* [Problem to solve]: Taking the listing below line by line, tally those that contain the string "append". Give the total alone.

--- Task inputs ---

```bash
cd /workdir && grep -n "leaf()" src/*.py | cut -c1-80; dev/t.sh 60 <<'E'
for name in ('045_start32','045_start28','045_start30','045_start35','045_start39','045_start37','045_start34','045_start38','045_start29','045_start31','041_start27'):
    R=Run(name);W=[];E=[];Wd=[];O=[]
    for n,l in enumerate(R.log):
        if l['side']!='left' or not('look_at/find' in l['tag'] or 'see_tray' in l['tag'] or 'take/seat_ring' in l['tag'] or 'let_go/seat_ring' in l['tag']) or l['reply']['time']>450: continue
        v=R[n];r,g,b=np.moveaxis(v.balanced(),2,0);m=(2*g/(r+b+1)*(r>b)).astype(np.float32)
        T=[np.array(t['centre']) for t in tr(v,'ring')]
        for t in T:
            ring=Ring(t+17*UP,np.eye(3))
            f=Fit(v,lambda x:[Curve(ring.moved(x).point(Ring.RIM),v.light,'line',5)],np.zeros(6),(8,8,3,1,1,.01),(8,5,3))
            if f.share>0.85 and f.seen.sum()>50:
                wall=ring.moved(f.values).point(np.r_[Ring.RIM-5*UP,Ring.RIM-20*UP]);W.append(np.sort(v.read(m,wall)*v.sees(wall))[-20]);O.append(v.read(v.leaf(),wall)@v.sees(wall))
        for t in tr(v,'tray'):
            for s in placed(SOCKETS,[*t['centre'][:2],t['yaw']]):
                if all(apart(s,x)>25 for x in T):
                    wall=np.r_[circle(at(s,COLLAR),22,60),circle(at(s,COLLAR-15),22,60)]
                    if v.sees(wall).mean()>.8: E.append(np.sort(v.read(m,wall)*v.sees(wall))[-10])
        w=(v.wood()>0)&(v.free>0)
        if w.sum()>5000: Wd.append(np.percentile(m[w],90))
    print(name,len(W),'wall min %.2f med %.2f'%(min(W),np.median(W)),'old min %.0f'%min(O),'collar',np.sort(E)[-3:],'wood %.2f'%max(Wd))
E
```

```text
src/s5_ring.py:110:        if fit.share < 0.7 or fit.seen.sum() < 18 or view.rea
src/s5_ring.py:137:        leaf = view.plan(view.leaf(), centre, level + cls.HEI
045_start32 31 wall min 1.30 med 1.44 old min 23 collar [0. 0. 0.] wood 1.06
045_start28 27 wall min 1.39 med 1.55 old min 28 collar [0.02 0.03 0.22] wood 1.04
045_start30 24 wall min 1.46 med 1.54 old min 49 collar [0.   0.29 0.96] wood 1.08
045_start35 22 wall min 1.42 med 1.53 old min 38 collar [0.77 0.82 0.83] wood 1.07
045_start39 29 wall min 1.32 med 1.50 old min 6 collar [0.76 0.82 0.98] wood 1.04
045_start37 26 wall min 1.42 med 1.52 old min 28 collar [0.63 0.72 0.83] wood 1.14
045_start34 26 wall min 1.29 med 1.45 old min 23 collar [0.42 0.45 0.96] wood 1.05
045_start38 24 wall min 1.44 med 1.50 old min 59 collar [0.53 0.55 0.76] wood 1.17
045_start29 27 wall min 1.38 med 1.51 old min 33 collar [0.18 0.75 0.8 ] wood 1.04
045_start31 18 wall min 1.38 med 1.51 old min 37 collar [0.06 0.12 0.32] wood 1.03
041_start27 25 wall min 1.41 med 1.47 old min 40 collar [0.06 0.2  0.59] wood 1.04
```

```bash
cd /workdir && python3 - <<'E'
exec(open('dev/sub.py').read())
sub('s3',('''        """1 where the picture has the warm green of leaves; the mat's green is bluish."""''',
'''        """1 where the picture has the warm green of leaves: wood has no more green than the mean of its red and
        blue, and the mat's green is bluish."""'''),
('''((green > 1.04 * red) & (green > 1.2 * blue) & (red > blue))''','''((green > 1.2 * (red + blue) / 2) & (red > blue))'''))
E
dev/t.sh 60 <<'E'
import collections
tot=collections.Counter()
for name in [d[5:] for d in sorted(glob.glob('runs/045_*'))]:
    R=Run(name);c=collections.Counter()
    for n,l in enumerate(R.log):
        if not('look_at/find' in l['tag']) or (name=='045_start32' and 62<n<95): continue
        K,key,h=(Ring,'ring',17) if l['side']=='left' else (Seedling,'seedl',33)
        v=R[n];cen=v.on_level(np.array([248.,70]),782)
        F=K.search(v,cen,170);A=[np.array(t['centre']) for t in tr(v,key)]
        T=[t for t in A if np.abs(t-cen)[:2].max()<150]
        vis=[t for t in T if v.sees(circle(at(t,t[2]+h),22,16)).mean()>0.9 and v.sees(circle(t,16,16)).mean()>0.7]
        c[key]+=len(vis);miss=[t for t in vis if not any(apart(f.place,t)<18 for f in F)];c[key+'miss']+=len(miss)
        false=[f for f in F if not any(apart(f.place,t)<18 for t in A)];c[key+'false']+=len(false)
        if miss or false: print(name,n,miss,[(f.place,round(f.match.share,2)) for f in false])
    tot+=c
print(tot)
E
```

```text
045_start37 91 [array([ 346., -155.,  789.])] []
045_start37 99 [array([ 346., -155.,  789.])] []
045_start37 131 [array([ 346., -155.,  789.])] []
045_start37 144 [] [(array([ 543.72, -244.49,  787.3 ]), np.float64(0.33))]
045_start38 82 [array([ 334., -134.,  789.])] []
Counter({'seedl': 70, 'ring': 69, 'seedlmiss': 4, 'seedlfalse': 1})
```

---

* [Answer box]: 3